Things had been lost that could never be recovered: private nightclubs where you could wear a cocktail dress and smoke with a cigarette holder; a respectful, exciting flirtatiousness; the reciprocal promises of submission and protection. How Henrietta longed to be have someone at her side, a defender, a companion. She had been on her own all her life, not counting La Petite Maman; but how she longed for company, a partner, as one might long for a cup of cocoa on a cold day, or money in the bank.

“I’ve had my eye on you,” he said. “I’ve seen you around, walking into that bank you like to go to.”

And right then a warning bell had gone off in her head. How could it not?

But he said, “I just couldn’t take my eyes off you.”

“Do you really expect me to believe that?” she asked.

“Believe it or not, it’s true,” he said.

She knew it was not true but nothing about flirting had ever been true, had it? The whole point of it was that it was a game. And how could she argue with him? If she did, she would appear needy and desperate, hungry for compliments. Which maybe she was, but she would not allow herself to appear that way.

He offered to walk her home. At first she demurred, unsure whether she should let him know where she lived, but then she remembered the speaker system, her friends in the building, his thoughtful tissue, and allowed him to accompany her.
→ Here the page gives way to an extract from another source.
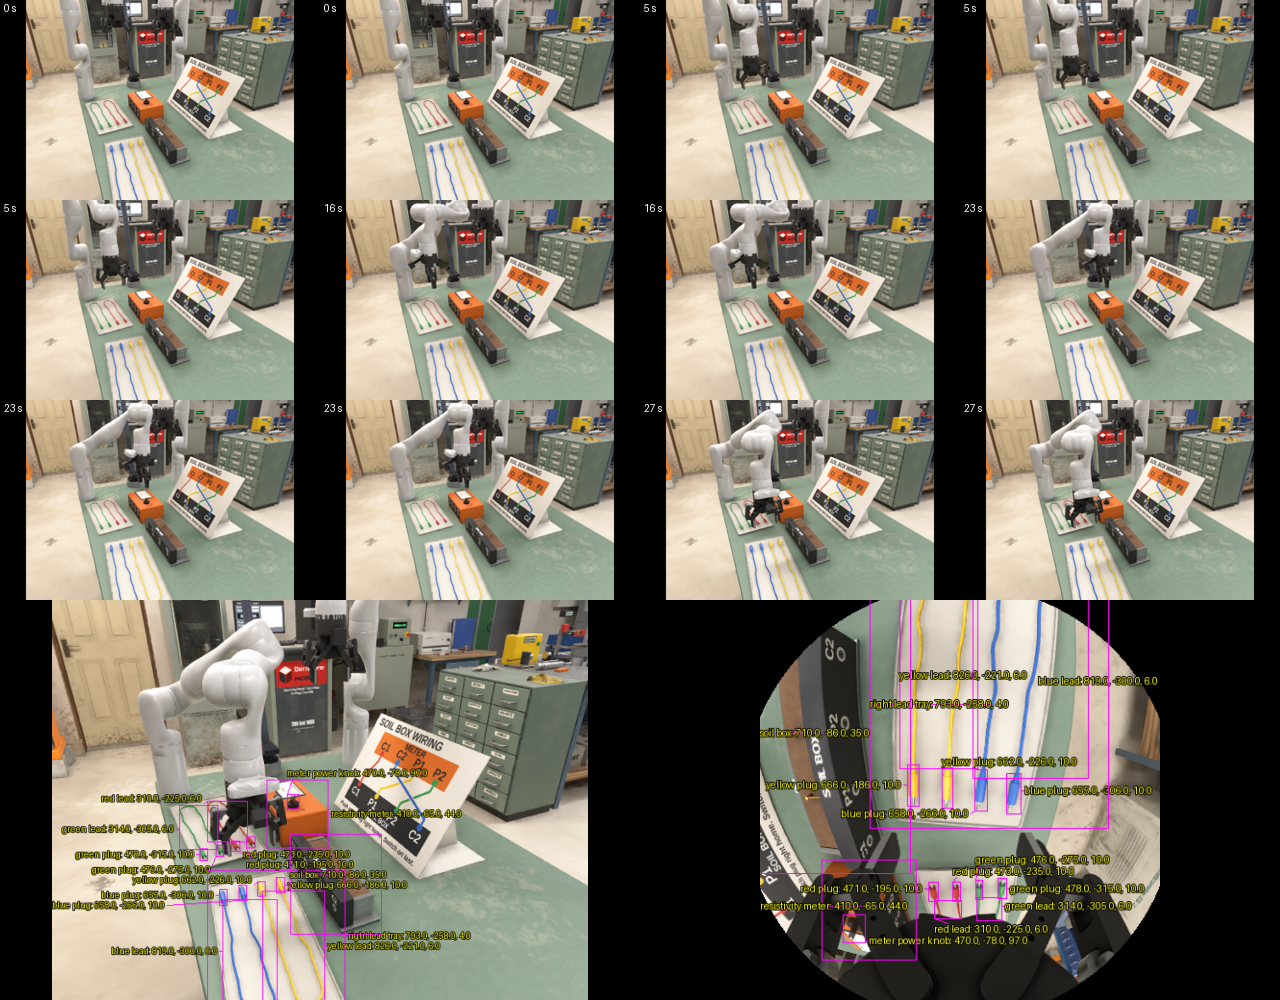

She was as liberated as the next woman. When he held out his hand to say good-bye, she looked first at her own, turned it over as if inspecting it for chocolate stains, laughed lightly, and then shook his hand, thanking him sincerely.

Then, before he turned away, he asked her out for a drink. “I do love a cocktail,” she murmured, remembering that in the old days it had not been possible to go out for a drink in this city, but now it was, now there were singles bars and theater lofts and jazz clubs and karaoke. Now there were poetry slams, and cineplexes where the soundtrack from another movie was always leaking in from the theater next to the one you were in. In the movie you were watching, a man and a woman would be speaking quietly, urgently, their monstrously long legs and arms entwined with one another and the bed covers, and next door you heard gunshots, heroes and villains slugging it out on a cliff or suspension bridge, a car chase. Now the once-glorious azaleas in the median strip on Monument Boulevard were pinched and scrawny (they were aging, she thought, like herself).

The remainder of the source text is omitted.